Guskova however gave her vision of the conflict.

"The Serbian army decided to enter Srebrenica to stop the forays of the Muslim army, which concentrated in the UN zone, in the security zone," she said.

On May 6, 1993 a UN Security Council resolution declared the town a demilitarized zone and several hundred Dutch peacekeeping forces were stationed near it to allegedly protect the enclave.

"There should have been no army at all," she added. "And when this zone was declared, then the Muslim army under the factual protection of UN and its Blue Helmets, regularly undertook forays killing, destroying and torturing the Serbian population. Before 1995, up to 4,500 Serbs were killed. And to prevent the murdering of the Serbian population, the Serbian army decided to enter Srebrenica. And it did it very quietly."

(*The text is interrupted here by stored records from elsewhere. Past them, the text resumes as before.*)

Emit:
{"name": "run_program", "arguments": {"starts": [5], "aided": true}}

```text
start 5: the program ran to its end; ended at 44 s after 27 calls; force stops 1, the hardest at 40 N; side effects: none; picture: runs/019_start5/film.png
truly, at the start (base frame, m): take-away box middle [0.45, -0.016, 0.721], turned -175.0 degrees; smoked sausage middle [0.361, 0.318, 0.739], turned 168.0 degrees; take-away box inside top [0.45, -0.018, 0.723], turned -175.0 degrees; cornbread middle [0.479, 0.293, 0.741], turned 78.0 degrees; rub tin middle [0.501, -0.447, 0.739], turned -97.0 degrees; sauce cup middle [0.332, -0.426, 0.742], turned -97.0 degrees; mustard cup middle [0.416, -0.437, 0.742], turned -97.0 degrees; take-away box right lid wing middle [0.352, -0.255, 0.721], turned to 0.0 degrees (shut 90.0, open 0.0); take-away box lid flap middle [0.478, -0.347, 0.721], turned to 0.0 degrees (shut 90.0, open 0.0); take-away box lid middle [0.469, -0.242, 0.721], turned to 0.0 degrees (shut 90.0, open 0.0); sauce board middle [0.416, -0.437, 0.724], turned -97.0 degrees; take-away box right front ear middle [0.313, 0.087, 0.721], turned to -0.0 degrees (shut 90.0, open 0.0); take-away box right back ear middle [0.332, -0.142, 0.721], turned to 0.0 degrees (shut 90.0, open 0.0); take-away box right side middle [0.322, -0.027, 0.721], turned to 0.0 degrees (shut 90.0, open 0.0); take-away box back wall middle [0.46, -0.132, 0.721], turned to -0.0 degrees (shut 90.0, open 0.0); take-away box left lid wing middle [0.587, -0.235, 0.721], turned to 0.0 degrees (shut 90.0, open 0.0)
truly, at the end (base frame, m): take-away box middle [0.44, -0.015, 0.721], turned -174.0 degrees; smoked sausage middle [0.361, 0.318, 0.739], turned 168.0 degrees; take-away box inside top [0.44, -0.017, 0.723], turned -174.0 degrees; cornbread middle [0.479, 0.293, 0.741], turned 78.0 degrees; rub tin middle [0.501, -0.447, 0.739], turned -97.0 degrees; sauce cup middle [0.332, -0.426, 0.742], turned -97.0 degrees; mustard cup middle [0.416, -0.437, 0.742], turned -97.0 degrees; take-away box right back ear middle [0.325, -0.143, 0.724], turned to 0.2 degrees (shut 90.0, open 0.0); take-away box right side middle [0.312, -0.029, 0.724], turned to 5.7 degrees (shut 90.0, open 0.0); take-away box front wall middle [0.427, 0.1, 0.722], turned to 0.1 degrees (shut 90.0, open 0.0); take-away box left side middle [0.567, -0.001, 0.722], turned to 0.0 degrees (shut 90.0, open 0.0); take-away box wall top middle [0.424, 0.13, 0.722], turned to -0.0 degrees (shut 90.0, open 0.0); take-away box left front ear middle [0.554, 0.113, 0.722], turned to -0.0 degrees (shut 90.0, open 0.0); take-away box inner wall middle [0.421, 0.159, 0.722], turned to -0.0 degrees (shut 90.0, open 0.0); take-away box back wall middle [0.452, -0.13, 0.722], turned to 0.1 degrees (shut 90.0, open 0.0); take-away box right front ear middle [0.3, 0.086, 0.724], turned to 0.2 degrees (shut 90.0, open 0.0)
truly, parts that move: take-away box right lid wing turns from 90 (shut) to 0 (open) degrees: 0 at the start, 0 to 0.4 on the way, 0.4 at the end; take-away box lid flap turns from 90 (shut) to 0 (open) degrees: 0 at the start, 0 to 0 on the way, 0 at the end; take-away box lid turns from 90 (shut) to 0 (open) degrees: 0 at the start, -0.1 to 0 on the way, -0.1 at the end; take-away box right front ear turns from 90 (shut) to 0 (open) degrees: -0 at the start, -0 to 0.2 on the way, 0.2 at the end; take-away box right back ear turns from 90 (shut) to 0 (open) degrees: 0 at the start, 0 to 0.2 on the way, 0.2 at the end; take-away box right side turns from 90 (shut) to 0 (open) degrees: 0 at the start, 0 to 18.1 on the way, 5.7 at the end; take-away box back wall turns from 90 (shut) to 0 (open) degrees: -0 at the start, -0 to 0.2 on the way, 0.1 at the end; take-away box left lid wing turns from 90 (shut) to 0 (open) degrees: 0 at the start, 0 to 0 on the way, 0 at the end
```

"The Serbian army marched through 43 Muslim settlements without destroying a single house and without killing a single person. And when they entered Srebrenica, they formed a column out of the Muslim officers and allowed them to leave Srebrenica for the town of Tuzla. And then there was shooting on the way and there were victims. But how it all happened remains unclear to this very day."

Vitaly Churkin also stressed that UN Security Council very conveniently chooses an occasion when to convene and when to submit a resolution, leaving out some extremely major events.

"Recently there was the 40th anniversary of the end of Vietnam War. Why haven't you convened the meeting of the UNSC then [on April 30]? Why haven't you prepared the draft resolution where you could condemn the carpet bombings of Hanoi or the use of napalm or the mass killing of 500 unarmed civilians in the village of My Lai by Lieutenant William Calley, among others, who was generously paroled by the US president?" he questioned.

"Recently there was the 10th anniversary of the illegal invasion of Iraq by the US and the UK [March 19,], which resulted in the death of millions of civilians and the cruelest ongoing crisis in the country. Why haven't either the US or the UK suggested adopting the UNSC resolution which would have called things by their proper names?"

These questions just hang in the air.

Meanwhile, Churkin was the only delegate to call for a minute of silence to be observed in mourning for those who died in Srebrenica 20 years ago.